The Margerac carriage drove them back to town half an hour later, and it was nearly midnight when they arrived at the boardinghouse in the city where they had stopped for a few hours earlier that day. Jean had asked to be taken back there. He had had no problem before, but had said they would only be there for a few hours. This time the desk clerk looked at him strangely, went to consult the manager, although it was the middle of the night, and finally gave them a small room at the back of the house, usually reserved for slightly unsavory people. They hadn’t seen Wachiwi when they gave him the room that afternoon. But at least they had a place to stay.

“Will you be staying long, sir?” the clerk asked uncomfortably.

“I don’t know,” Jean said honestly. He had no idea where to go. And for the time being at least, he had no desire to see his cousins, nor expose Wachiwi to them again. “It may be several weeks,” he said solemnly, wondering if he should take her north. For the moment, he had no idea.

Once in the room, he took his coat off and laid it on a chair. He helped Wachiwi out of her gown, and she put it into the trunk, and gratefully took the corset off and the complicated undergarments. He had bought her several nightgowns to sleep in, but she put on the elkskin dress instead. It was more comfortable than anything else she owned, and it was familiar for her. To Wachiwi, it was like the buckskin breeches he wore to ride when he traveled, which were easiest for him.

He talked to her about his own homeland then, as they sat in the small room. He didn’t know what else to say to her to distract her. It must have been obvious that something had gone very wrong. And as he talked to her, he had an idea. He was not sure if things would be better there, but they couldn’t be much worse than here, and he was beginning to fear that Wachiwi would be treated badly everywhere in the New World, west, north, south, or east.
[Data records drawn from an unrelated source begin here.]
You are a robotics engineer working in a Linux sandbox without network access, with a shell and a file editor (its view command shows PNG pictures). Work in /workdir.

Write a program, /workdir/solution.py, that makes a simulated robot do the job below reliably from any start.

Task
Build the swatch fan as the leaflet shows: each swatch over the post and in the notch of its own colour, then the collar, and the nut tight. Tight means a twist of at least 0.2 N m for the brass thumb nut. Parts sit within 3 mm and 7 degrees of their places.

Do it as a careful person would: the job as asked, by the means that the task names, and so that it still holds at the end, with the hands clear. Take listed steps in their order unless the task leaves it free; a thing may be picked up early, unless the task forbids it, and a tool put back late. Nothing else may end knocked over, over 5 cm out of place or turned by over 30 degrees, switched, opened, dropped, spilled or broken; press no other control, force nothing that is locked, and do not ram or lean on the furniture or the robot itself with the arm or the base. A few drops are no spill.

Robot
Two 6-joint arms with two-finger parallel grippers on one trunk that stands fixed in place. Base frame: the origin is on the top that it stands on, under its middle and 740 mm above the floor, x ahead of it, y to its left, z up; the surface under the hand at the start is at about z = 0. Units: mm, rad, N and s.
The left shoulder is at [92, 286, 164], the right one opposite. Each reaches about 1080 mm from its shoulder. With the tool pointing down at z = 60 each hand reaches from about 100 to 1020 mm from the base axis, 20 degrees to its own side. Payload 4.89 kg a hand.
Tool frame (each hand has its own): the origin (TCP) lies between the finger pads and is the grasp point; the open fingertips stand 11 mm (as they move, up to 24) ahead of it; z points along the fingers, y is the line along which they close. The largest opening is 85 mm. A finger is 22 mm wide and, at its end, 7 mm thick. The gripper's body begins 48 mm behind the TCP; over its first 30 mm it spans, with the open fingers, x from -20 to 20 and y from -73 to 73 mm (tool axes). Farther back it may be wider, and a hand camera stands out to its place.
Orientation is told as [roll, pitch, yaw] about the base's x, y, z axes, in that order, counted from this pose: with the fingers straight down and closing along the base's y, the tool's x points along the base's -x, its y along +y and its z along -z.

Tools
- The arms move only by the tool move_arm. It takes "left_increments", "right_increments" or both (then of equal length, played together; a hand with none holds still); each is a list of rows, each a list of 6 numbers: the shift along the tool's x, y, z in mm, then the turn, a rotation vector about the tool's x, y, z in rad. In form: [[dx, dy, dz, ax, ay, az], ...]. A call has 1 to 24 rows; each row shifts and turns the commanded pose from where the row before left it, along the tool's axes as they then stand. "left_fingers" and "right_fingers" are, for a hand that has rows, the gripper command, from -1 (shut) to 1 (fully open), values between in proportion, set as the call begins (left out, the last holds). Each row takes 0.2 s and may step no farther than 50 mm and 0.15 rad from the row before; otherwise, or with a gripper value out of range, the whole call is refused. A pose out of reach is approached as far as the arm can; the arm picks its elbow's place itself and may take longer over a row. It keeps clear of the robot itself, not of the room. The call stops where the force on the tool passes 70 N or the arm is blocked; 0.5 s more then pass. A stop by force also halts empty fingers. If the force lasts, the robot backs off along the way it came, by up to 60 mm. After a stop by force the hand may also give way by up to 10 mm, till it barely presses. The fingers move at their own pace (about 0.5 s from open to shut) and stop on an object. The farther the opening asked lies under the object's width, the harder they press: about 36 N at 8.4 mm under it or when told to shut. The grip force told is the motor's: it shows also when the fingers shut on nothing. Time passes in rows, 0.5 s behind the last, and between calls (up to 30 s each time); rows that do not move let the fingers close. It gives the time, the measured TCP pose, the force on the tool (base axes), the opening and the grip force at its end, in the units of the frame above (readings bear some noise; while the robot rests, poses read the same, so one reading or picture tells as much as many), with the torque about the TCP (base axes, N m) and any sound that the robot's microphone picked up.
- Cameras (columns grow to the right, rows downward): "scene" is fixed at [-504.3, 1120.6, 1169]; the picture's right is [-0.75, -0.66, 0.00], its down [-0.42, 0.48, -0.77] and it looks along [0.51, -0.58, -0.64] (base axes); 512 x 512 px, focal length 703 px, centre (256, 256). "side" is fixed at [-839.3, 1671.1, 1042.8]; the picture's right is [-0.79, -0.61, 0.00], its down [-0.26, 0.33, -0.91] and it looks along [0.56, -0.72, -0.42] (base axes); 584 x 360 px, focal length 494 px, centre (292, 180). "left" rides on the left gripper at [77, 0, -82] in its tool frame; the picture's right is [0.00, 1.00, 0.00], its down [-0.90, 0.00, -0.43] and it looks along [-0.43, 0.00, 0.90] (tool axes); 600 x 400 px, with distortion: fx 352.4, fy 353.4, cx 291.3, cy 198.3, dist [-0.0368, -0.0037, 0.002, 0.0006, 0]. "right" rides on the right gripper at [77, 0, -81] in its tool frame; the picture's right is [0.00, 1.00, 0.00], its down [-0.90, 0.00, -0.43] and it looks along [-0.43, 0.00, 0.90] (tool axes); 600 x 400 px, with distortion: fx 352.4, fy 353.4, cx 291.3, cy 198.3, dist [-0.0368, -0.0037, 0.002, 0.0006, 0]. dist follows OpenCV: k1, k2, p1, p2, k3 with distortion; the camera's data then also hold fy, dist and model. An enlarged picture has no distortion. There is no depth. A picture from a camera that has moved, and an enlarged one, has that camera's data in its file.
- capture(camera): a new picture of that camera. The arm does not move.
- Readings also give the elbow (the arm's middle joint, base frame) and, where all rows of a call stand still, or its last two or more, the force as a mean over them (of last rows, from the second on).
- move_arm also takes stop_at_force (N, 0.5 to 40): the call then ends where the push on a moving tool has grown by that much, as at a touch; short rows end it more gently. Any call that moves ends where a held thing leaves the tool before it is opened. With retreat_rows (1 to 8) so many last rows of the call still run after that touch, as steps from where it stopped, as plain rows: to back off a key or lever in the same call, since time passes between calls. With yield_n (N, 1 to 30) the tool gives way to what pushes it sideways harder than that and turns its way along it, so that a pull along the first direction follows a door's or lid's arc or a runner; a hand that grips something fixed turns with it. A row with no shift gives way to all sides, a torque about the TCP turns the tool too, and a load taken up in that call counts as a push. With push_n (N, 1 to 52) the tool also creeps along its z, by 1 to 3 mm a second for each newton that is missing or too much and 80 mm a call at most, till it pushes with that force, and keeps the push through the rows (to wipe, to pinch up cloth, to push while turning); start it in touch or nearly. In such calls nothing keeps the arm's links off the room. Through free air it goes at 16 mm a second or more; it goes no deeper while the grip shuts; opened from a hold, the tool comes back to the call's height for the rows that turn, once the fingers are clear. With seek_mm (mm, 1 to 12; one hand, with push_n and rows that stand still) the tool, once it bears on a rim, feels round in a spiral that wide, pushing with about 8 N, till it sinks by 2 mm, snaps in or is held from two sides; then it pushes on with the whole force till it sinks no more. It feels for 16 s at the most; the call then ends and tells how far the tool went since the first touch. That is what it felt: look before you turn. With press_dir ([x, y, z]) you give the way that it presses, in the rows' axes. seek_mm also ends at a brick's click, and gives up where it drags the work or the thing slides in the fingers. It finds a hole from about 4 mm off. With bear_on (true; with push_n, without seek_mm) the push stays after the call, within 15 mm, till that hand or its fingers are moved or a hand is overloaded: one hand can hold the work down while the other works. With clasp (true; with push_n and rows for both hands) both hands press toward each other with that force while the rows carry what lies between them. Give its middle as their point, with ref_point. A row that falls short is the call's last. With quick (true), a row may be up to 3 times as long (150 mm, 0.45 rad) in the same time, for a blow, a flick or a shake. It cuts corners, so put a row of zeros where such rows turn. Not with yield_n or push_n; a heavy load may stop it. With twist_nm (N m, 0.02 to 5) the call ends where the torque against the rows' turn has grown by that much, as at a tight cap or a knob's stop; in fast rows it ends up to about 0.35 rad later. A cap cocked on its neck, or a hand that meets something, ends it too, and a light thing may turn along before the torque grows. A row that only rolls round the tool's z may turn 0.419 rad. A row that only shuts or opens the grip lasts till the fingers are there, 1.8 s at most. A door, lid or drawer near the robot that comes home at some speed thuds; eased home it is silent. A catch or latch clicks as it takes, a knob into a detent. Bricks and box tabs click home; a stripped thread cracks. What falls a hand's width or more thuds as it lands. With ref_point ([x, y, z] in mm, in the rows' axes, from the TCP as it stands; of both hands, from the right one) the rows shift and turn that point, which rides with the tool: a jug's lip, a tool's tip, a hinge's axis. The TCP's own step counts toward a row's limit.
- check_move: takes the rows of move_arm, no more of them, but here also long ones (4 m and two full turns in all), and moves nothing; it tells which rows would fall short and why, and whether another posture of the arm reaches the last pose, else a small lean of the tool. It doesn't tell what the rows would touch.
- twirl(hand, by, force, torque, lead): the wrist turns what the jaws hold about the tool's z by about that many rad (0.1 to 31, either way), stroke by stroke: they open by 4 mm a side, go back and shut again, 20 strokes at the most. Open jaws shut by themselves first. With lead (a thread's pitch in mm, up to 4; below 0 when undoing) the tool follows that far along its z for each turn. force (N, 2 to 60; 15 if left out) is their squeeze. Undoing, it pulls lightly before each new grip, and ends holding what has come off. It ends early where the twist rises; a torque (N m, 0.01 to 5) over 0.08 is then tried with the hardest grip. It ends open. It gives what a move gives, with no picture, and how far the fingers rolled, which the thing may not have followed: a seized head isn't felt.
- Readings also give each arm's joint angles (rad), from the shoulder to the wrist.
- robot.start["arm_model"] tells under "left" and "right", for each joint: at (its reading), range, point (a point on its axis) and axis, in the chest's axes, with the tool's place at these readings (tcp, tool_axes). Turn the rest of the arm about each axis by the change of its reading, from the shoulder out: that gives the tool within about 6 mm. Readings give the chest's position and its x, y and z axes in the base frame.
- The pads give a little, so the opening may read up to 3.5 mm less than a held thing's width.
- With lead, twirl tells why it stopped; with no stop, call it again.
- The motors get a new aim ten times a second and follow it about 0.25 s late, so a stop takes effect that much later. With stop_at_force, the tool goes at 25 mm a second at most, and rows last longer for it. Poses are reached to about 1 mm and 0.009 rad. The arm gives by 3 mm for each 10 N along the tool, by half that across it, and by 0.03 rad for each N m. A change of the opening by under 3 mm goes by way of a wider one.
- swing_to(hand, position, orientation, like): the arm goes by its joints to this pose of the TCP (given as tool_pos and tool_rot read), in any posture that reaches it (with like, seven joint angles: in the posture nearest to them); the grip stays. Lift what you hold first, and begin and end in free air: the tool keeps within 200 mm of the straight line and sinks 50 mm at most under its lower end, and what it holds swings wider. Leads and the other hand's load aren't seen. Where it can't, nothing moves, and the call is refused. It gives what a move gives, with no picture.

He wanted to take her home with him.

He told her there was a great lake called the Atlantic Ocean, and he lived on the other side. It would take them two full phases of the moon to get there, which seemed like a long time. He told her of the beauty of it once they arrived, the countryside in Brittany, the people she would meet in France, his brother who lived in their family château. He said that their lodge was much bigger than the one she had seen that night. She laughed at him then and said it was called a “house,” not a lodge, and he laughed back. With her he could face anything, climb any mountain, overcome any obstacle, and he wanted to protect her from the terrible affront and humiliation she had experienced at the de Margerac plantation. He suspected now that others would be as unkind to her as his cousins, and he was convinced that things would be better for them in France. He hoped that there she would be considered a rare and exotic bird, and not someone to be punished and mistreated, and cast away. He knew what he had to do now. He would take her home to Brittany with him.

He planned to write to his brother the next morning, saying that they were coming home on the next ship. His letter would only arrive weeks or days before they did, but it would warn Tristan that they were arriving, and roughly when. Jean was going to book passage for them on the first possible ship going back to France. There was nothing for them here. It would be yet another adventure for them, and a long one, but after all they’d been through so far, being tossed around on the Atlantic Ocean for two months didn’t seem so bad. And for the first time in five years in the New World, Jean felt ready to go home. He hadn’t seen his brother nor his homeland in all that time. But he had done everything he had come here to do, discovered new places, had astonishing adventures, and now he had met the love of his life, a beautiful Sioux woman he wanted to marry and have children with. He had no idea what his older brother would think of it, but Tristan was a wise, understanding man, and no matter what anyone thought, Jean knew that Wachiwi was the woman for him. They were going home to start a new life together. As he smiled at her, he knew his boyhood days were over. And with his bride, the rest of their life would unfold.